26. The wireless device of claim 25, wherein the plurality of access groups comprises at least one of traffic indication map groups, periodic restricted access window groups, and restricted access window groups.
27. The wireless device of claim 25, wherein the first access group is a first traffic indication map group, and the beacon information comprises a delivery traffic indication map information element and a first traffic indication map information element used by the wireless device to send or receive data, the first traffic indication map information element associated with the first traffic indication map group.
28. The wireless device of claim 27, wherein the one or more processors configured to receive the beacon information in the low-energy consumption format comprises one or more processors configured to receive both a delivery traffic indication map information element and a first traffic indication map information element at the same time, the first traffic indication map information element contained in the delivery traffic indication map information element and associated with the first traffic indication map group.

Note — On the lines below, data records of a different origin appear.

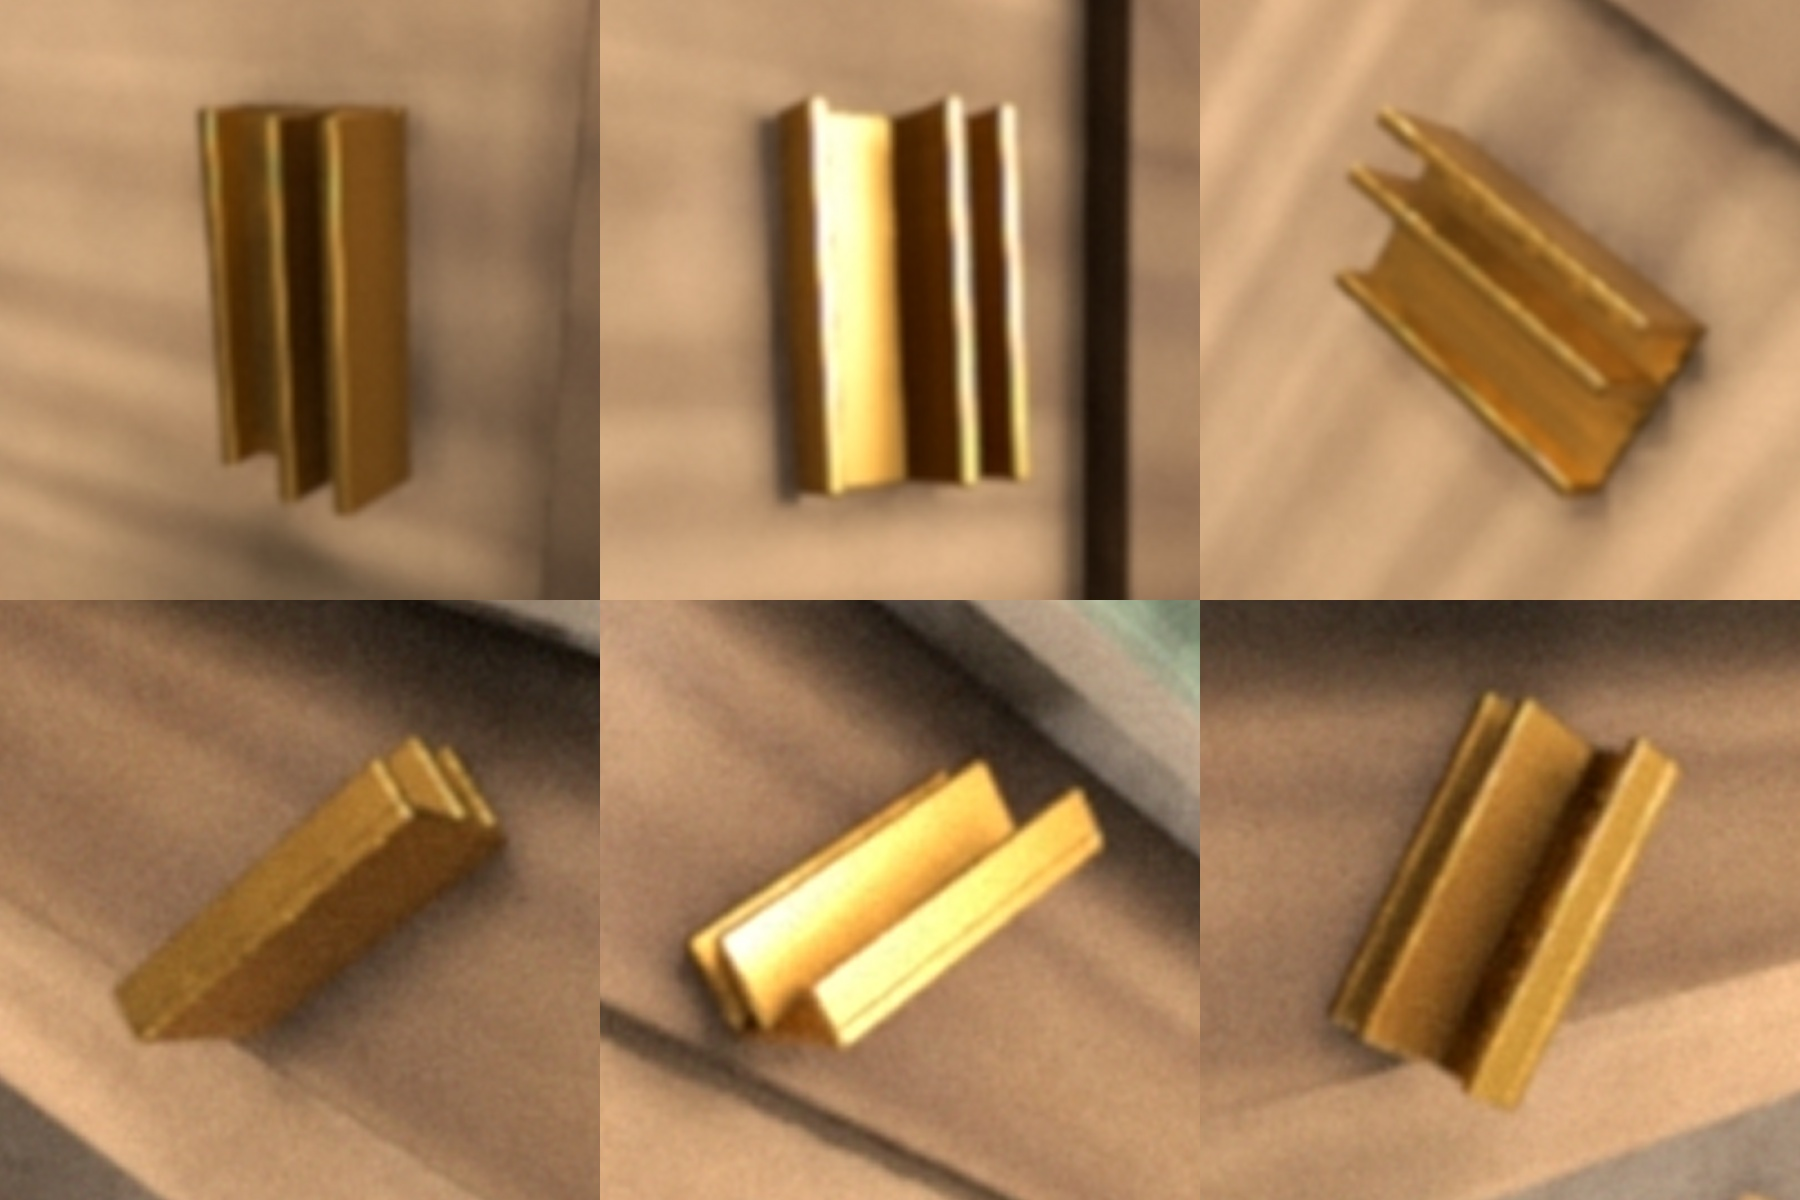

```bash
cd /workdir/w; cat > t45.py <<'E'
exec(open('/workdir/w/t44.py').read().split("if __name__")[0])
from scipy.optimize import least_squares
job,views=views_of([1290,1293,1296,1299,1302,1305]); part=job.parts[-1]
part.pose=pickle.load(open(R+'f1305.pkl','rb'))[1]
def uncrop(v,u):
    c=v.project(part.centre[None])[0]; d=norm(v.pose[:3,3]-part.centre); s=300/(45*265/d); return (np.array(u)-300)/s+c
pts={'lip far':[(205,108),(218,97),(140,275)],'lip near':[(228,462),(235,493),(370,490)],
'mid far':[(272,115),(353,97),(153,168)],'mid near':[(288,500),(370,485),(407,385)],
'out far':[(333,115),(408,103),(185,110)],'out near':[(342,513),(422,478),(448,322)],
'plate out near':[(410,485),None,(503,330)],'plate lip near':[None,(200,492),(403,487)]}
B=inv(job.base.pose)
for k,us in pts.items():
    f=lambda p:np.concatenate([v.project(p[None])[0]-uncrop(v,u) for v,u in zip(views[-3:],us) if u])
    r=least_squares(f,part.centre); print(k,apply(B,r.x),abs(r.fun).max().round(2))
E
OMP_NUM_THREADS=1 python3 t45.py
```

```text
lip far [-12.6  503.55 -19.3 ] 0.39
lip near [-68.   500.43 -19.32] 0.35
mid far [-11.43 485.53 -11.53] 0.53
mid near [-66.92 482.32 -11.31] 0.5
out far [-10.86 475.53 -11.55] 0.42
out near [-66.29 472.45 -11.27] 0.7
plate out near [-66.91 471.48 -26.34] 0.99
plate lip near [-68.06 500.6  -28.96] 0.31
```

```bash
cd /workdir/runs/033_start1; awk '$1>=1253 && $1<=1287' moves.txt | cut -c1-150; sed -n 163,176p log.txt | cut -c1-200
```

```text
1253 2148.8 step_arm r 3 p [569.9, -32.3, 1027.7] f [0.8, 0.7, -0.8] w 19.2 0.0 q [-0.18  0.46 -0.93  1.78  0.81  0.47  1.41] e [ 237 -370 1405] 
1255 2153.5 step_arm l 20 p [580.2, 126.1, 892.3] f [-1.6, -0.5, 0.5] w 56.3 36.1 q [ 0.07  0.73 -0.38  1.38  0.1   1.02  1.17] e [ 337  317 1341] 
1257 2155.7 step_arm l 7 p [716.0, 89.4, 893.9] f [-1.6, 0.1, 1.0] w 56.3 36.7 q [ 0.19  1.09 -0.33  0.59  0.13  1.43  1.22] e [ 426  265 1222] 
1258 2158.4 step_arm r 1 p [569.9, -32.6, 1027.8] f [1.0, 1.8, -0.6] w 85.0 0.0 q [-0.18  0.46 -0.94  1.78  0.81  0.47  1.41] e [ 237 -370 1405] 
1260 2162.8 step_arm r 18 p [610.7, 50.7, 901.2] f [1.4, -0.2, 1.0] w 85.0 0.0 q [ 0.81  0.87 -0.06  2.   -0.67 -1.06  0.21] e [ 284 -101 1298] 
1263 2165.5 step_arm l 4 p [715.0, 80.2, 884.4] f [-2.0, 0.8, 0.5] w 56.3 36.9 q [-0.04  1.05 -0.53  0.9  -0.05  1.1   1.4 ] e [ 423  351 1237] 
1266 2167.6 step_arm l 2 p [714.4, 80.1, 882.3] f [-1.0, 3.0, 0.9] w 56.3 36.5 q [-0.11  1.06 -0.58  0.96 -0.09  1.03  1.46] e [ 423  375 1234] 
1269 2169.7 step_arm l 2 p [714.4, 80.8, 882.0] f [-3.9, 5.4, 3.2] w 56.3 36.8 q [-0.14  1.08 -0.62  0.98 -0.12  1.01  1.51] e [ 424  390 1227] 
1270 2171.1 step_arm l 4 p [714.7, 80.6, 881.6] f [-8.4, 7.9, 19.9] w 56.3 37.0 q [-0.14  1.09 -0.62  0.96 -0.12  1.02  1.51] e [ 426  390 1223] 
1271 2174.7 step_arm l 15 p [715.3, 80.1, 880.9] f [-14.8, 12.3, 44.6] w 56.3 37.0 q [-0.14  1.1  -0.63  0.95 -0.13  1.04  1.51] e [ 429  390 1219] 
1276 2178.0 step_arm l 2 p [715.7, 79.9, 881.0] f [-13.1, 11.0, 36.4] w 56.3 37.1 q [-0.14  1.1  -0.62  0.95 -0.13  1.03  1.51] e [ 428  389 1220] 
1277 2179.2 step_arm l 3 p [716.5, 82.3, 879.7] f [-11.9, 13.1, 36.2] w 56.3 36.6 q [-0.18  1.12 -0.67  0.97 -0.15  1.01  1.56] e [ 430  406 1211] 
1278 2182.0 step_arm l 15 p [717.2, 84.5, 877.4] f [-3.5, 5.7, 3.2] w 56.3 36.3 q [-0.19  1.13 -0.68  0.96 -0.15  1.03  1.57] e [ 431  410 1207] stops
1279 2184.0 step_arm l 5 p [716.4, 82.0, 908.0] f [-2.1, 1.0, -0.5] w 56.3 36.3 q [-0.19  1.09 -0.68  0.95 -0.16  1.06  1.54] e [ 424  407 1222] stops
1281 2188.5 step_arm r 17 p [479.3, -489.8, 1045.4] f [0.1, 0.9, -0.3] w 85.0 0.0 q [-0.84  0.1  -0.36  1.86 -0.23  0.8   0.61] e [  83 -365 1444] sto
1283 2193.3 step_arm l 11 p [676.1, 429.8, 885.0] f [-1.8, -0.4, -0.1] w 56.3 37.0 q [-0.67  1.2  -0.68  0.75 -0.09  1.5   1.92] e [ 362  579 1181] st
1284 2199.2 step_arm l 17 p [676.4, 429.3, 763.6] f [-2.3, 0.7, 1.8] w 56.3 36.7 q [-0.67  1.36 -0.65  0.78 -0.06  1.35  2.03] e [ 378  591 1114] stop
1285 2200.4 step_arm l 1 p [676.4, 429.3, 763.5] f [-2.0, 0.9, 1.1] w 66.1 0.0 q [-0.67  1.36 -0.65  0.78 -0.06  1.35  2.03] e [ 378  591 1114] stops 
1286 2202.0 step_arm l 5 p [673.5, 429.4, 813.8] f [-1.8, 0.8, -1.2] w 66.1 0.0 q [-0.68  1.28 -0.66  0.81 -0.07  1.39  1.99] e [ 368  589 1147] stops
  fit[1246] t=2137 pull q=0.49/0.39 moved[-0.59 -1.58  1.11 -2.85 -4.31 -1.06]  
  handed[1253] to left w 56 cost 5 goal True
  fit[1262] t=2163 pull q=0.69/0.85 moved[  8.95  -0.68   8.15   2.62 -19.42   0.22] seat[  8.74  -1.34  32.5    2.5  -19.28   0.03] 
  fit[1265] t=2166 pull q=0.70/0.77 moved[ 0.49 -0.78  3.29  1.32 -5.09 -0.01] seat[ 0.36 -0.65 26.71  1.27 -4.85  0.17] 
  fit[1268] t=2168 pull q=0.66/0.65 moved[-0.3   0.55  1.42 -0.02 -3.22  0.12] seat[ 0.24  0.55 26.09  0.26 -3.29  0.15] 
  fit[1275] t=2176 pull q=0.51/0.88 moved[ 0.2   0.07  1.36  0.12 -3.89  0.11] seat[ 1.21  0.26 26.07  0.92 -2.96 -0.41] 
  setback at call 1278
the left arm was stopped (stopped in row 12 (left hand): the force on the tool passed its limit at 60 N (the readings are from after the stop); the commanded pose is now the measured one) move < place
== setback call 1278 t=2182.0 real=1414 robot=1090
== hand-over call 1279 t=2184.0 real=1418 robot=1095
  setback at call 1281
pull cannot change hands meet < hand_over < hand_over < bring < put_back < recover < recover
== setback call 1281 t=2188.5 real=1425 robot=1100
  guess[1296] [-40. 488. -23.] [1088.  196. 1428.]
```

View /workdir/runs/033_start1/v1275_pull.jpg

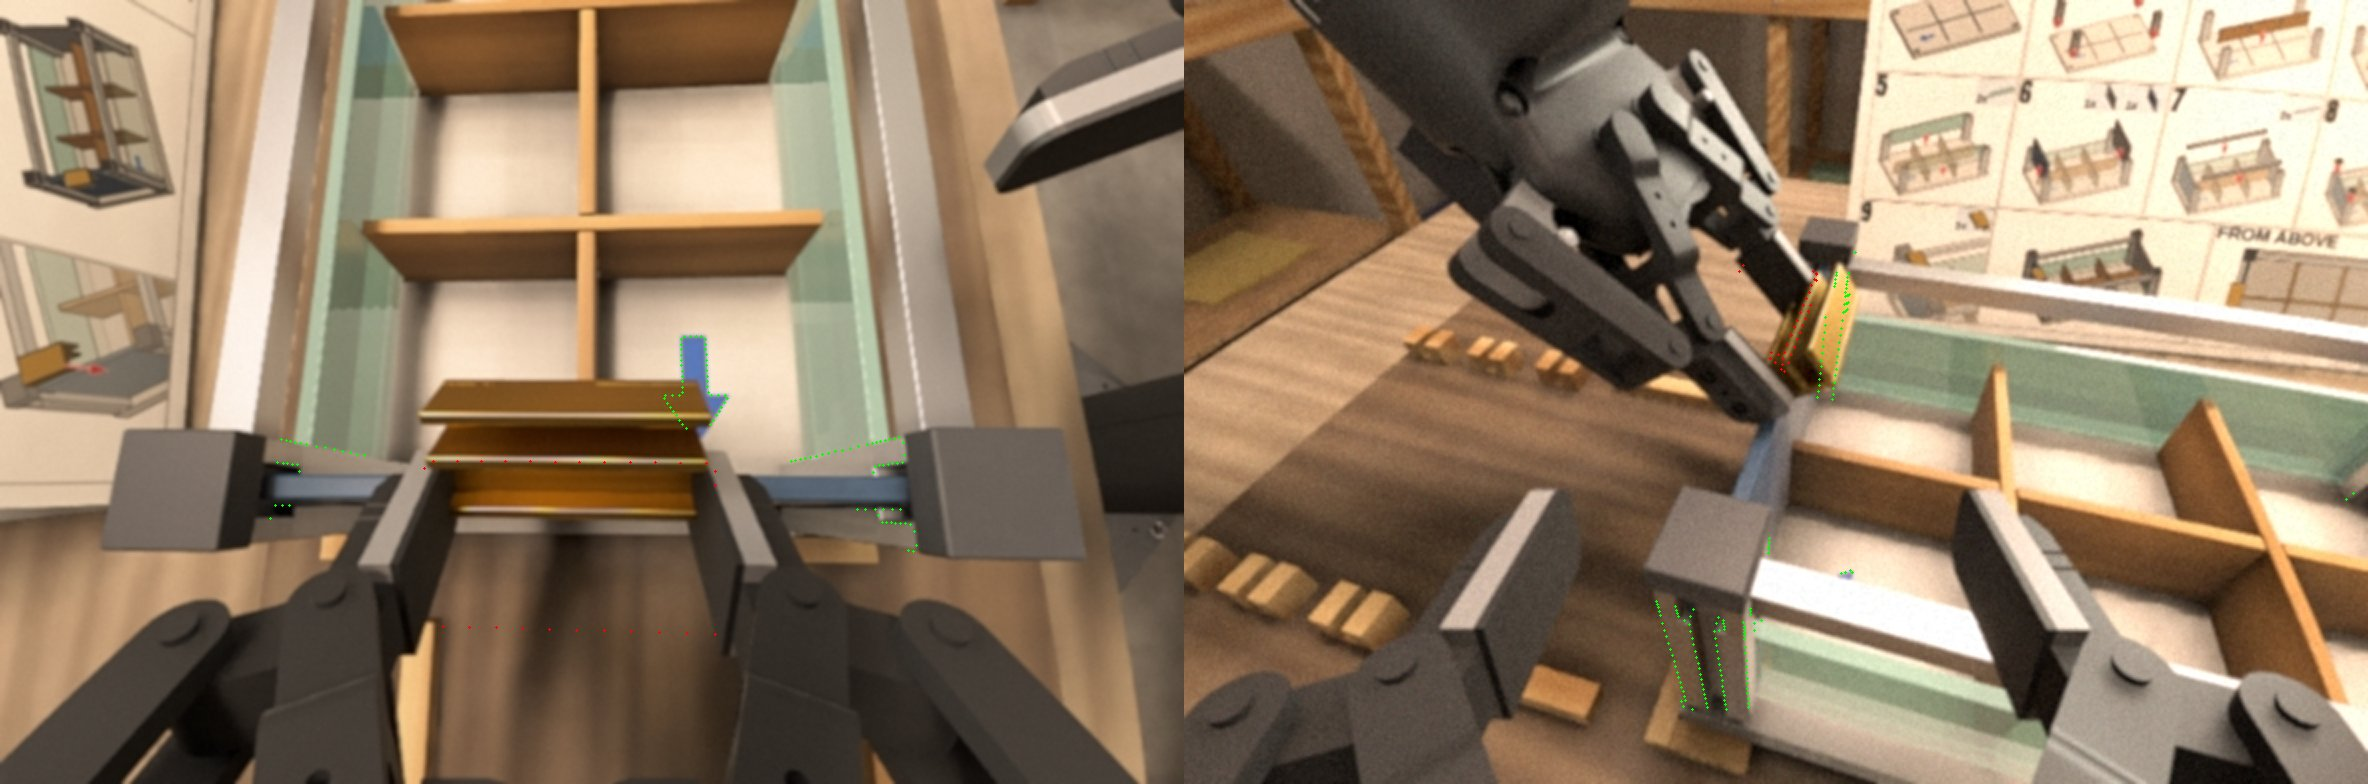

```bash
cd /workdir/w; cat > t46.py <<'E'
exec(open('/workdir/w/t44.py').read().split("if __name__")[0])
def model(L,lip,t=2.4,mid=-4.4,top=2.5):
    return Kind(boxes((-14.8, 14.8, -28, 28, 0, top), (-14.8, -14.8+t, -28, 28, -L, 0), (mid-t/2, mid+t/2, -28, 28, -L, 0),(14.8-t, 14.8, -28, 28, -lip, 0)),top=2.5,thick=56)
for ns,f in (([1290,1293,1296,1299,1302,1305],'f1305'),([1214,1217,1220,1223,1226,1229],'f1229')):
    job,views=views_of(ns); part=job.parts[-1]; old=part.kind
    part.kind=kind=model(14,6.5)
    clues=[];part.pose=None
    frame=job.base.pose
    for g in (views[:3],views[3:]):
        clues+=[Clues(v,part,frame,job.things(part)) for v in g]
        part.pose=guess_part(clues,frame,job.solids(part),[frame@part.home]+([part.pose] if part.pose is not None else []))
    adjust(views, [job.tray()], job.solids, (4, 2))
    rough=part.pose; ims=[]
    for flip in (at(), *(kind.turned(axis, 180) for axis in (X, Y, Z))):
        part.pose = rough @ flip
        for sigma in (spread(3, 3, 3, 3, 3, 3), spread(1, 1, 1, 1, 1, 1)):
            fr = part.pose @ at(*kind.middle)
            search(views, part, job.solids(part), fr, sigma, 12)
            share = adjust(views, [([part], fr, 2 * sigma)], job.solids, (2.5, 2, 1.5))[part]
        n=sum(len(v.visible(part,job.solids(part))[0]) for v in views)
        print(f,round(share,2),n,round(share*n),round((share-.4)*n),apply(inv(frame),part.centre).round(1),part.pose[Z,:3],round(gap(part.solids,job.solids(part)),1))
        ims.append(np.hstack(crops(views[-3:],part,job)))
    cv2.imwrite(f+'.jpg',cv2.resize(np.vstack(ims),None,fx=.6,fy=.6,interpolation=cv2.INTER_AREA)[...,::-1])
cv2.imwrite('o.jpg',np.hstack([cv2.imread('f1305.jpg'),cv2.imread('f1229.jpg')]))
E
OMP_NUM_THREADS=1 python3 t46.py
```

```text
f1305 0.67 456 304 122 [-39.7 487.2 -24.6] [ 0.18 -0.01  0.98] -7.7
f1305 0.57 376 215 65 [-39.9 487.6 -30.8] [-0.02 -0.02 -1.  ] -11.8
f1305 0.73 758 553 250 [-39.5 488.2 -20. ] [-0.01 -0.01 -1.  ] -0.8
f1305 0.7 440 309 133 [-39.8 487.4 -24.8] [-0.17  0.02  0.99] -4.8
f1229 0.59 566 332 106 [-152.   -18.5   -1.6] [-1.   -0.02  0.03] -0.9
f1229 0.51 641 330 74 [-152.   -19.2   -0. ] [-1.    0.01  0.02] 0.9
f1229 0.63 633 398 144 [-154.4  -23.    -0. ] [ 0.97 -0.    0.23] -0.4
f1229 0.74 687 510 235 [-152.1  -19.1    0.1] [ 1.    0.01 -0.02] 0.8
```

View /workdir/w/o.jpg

29. The wireless device of claim 27, wherein the one or more processors configured to receive the beacon information in the low-energy consumption format comprises one or more processors configured to receive both a delivery traffic indication map information element and a first traffic indication map information element within a defined time interval, the first traffic indication map information element associated with the first traffic indication map group, and the defined time interval having a duration such that the wireless device only wakes up once to receive both the delivery traffic indication map information element and the first traffic indication map information element.
30. The wireless device of claim 25, wherein the one or more processors configured to communicate an energy status of the wireless device to an access point comprises one or more processors configured to communicate an indication of the energy status of the wireless device in a field of an association signaling message.
31. The wireless device of claim 25, wherein the one or more processors configured to communicate an energy status of the wireless device to an access point comprises one or more processors configured to communicate an indication of the energy status of the wireless device using dedicated signaling, the dedicated signaling performed after the wireless device associates with the access point.
32. The wireless device of claim 25, wherein a low-energy device comprises one or more of:
a battery-powered device that has a battery life below a battery life threshold;
a device with a battery capacity below a battery capacity threshold; and
a device that is not plugged in.
US14/612,559 2015-02-03 2015-02-03 Traffic indication map association mechanism for low-energy devices Abandoned US20160227563A1 (en)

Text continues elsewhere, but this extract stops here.